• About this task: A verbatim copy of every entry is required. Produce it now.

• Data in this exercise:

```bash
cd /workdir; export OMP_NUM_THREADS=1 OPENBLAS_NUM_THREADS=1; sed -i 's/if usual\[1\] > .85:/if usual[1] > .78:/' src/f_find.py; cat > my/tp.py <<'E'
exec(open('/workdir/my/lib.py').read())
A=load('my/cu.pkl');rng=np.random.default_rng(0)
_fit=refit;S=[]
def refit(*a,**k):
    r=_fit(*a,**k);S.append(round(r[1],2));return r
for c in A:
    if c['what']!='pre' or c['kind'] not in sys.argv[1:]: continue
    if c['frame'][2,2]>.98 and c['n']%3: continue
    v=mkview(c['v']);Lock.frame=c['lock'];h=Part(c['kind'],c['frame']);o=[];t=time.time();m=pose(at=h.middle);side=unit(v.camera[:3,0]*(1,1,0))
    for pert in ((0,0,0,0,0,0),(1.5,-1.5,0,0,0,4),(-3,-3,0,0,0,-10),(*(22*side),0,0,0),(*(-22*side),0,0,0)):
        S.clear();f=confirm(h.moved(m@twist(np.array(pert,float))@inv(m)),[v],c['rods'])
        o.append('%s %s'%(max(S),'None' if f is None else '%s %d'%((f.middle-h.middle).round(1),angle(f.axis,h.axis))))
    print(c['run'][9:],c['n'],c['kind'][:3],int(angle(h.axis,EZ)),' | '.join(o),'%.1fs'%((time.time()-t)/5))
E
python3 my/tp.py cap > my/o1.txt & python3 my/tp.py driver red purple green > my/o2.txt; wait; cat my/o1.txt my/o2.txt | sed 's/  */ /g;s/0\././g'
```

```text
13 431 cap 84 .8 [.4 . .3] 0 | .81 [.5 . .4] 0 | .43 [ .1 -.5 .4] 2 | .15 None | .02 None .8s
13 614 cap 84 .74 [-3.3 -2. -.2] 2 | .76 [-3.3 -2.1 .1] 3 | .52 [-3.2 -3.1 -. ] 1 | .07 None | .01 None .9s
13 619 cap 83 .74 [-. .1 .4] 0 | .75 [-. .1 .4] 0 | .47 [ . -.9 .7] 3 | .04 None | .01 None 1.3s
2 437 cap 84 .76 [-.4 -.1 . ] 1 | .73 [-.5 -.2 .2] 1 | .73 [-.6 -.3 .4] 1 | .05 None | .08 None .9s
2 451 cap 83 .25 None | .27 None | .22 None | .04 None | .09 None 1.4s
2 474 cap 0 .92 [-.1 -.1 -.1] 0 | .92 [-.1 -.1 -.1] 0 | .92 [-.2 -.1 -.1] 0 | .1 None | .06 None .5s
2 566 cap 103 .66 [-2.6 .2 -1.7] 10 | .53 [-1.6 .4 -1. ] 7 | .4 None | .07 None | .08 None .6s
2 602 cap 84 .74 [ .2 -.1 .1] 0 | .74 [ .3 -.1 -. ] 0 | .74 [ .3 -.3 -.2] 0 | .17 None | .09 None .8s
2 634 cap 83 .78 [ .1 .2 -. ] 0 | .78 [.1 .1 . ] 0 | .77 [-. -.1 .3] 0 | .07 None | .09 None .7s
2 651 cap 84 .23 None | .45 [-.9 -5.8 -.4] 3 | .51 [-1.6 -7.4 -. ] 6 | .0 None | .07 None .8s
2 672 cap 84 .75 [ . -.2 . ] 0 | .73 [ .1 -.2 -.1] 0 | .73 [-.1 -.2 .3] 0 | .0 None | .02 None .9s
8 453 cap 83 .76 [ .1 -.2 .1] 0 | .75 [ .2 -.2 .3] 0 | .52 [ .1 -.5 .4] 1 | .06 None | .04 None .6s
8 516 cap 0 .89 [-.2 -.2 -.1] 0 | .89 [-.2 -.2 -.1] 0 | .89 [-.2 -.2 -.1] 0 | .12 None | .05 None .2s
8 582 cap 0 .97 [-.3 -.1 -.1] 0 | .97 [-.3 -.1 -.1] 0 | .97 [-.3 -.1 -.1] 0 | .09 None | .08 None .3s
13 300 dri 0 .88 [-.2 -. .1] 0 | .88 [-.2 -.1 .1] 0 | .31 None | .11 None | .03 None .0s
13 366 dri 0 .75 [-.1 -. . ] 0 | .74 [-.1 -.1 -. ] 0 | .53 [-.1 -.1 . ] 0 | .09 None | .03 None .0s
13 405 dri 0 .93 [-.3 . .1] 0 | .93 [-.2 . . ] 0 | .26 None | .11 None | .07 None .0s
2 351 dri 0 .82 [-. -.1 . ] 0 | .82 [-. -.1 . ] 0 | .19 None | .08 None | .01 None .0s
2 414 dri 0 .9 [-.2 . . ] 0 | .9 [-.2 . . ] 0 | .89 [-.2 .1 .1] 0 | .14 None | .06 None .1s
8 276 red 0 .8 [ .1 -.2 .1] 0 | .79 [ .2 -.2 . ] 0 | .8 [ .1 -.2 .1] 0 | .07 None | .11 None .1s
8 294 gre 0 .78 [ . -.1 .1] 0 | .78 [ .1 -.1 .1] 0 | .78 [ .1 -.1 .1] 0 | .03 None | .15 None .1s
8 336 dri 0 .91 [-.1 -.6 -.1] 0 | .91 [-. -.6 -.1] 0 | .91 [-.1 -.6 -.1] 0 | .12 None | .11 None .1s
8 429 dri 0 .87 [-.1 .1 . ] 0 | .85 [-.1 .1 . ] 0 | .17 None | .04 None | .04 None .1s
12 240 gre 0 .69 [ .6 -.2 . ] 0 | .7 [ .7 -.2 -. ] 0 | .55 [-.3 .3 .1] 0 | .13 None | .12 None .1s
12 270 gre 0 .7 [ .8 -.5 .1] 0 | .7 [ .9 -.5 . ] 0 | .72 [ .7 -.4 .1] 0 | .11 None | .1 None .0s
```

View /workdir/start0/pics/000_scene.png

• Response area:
```bash
cd /workdir; export OMP_NUM_THREADS=1 OPENBLAS_NUM_THREADS=1; sed -i 's/if usual\[1\] > .85:/if usual[1] > .78:/' src/f_find.py; cat > my/tp.py <<'E'
exec(open('/workdir/my/lib.py').read())
A=load('my/cu.pkl');rng=np.random.default_rng(0)
_fit=refit;S=[]
def refit(*a,**k):
    r=_fit(*a,**k);S.append(round(r[1],2));return r
for c in A:
    if c['what']!='pre' or c['kind'] not in sys.argv[1:]: continue
    if c['frame'][2,2]>.98 and c['n']%3: continue
    v=mkview(c['v']);Lock.frame=c['lock'];h=Part(c['kind'],c['frame']);o=[];t=time.time();m=pose(at=h.middle);side=unit(v.camera[:3,0]*(1,1,0))
    for pert in ((0,0,0,0,0,0),(1.5,-1.5,0,0,0,4),(-3,-3,0,0,0,-10),(*(22*side),0,0,0),(*(-22*side),0,0,0)):
        S.clear();f=confirm(h.moved(m@twist(np.array(pert,float))@inv(m)),[v],c['rods'])
        o.append('%s %s'%(max(S),'None' if f is None else '%s %d'%((f.middle-h.middle).round(1),angle(f.axis,h.axis))))
    print(c['run'][9:],c['n'],c['kind'][:3],int(angle(h.axis,EZ)),' | '.join(o),'%.1fs'%((time.time()-t)/5))
E
python3 my/tp.py cap > my/o1.txt & python3 my/tp.py driver red purple green > my/o2.txt; wait; cat my/o1.txt my/o2.txt | sed 's/  */ /g;s/0\././g'
```

```text
13 431 cap 84 .8 [.4 . .3] 0 | .81 [.5 . .4] 0 | .43 [ .1 -.5 .4] 2 | .15 None | .02 None .8s
13 614 cap 84 .74 [-3.3 -2. -.2] 2 | .76 [-3.3 -2.1 .1] 3 | .52 [-3.2 -3.1 -. ] 1 | .07 None | .01 None .9s
13 619 cap 83 .74 [-. .1 .4] 0 | .75 [-. .1 .4] 0 | .47 [ . -.9 .7] 3 | .04 None | .01 None 1.3s
2 437 cap 84 .76 [-.4 -.1 . ] 1 | .73 [-.5 -.2 .2] 1 | .73 [-.6 -.3 .4] 1 | .05 None | .08 None .9s
2 451 cap 83 .25 None | .27 None | .22 None | .04 None | .09 None 1.4s
2 474 cap 0 .92 [-.1 -.1 -.1] 0 | .92 [-.1 -.1 -.1] 0 | .92 [-.2 -.1 -.1] 0 | .1 None | .06 None .5s
2 566 cap 103 .66 [-2.6 .2 -1.7] 10 | .53 [-1.6 .4 -1. ] 7 | .4 None | .07 None | .08 None .6s
2 602 cap 84 .74 [ .2 -.1 .1] 0 | .74 [ .3 -.1 -. ] 0 | .74 [ .3 -.3 -.2] 0 | .17 None | .09 None .8s
2 634 cap 83 .78 [ .1 .2 -. ] 0 | .78 [.1 .1 . ] 0 | .77 [-. -.1 .3] 0 | .07 None | .09 None .7s
2 651 cap 84 .23 None | .45 [-.9 -5.8 -.4] 3 | .51 [-1.6 -7.4 -. ] 6 | .0 None | .07 None .8s
2 672 cap 84 .75 [ . -.2 . ] 0 | .73 [ .1 -.2 -.1] 0 | .73 [-.1 -.2 .3] 0 | .0 None | .02 None .9s
8 453 cap 83 .76 [ .1 -.2 .1] 0 | .75 [ .2 -.2 .3] 0 | .52 [ .1 -.5 .4] 1 | .06 None | .04 None .6s
8 516 cap 0 .89 [-.2 -.2 -.1] 0 | .89 [-.2 -.2 -.1] 0 | .89 [-.2 -.2 -.1] 0 | .12 None | .05 None .2s
8 582 cap 0 .97 [-.3 -.1 -.1] 0 | .97 [-.3 -.1 -.1] 0 | .97 [-.3 -.1 -.1] 0 | .09 None | .08 None .3s
13 300 dri 0 .88 [-.2 -. .1] 0 | .88 [-.2 -.1 .1] 0 | .31 None | .11 None | .03 None .0s
13 366 dri 0 .75 [-.1 -. . ] 0 | .74 [-.1 -.1 -. ] 0 | .53 [-.1 -.1 . ] 0 | .09 None | .03 None .0s
13 405 dri 0 .93 [-.3 . .1] 0 | .93 [-.2 . . ] 0 | .26 None | .11 None | .07 None .0s
2 351 dri 0 .82 [-. -.1 . ] 0 | .82 [-. -.1 . ] 0 | .19 None | .08 None | .01 None .0s
2 414 dri 0 .9 [-.2 . . ] 0 | .9 [-.2 . . ] 0 | .89 [-.2 .1 .1] 0 | .14 None | .06 None .1s
8 276 red 0 .8 [ .1 -.2 .1] 0 | .79 [ .2 -.2 . ] 0 | .8 [ .1 -.2 .1] 0 | .07 None | .11 None .1s
8 294 gre 0 .78 [ . -.1 .1] 0 | .78 [ .1 -.1 .1] 0 | .78 [ .1 -.1 .1] 0 | .03 None | .15 None .1s
8 336 dri 0 .91 [-.1 -.6 -.1] 0 | .91 [-. -.6 -.1] 0 | .91 [-.1 -.6 -.1] 0 | .12 None | .11 None .1s
8 429 dri 0 .87 [-.1 .1 . ] 0 | .85 [-.1 .1 . ] 0 | .17 None | .04 None | .04 None .1s
12 240 gre 0 .69 [ .6 -.2 . ] 0 | .7 [ .7 -.2 -. ] 0 | .55 [-.3 .3 .1] 0 | .13 None | .12 None .1s
12 270 gre 0 .7 [ .8 -.5 .1] 0 | .7 [ .9 -.5 . ] 0 | .72 [ .7 -.4 .1] 0 | .11 None | .1 None .0s
```

View /workdir/start0/pics/000_scene.png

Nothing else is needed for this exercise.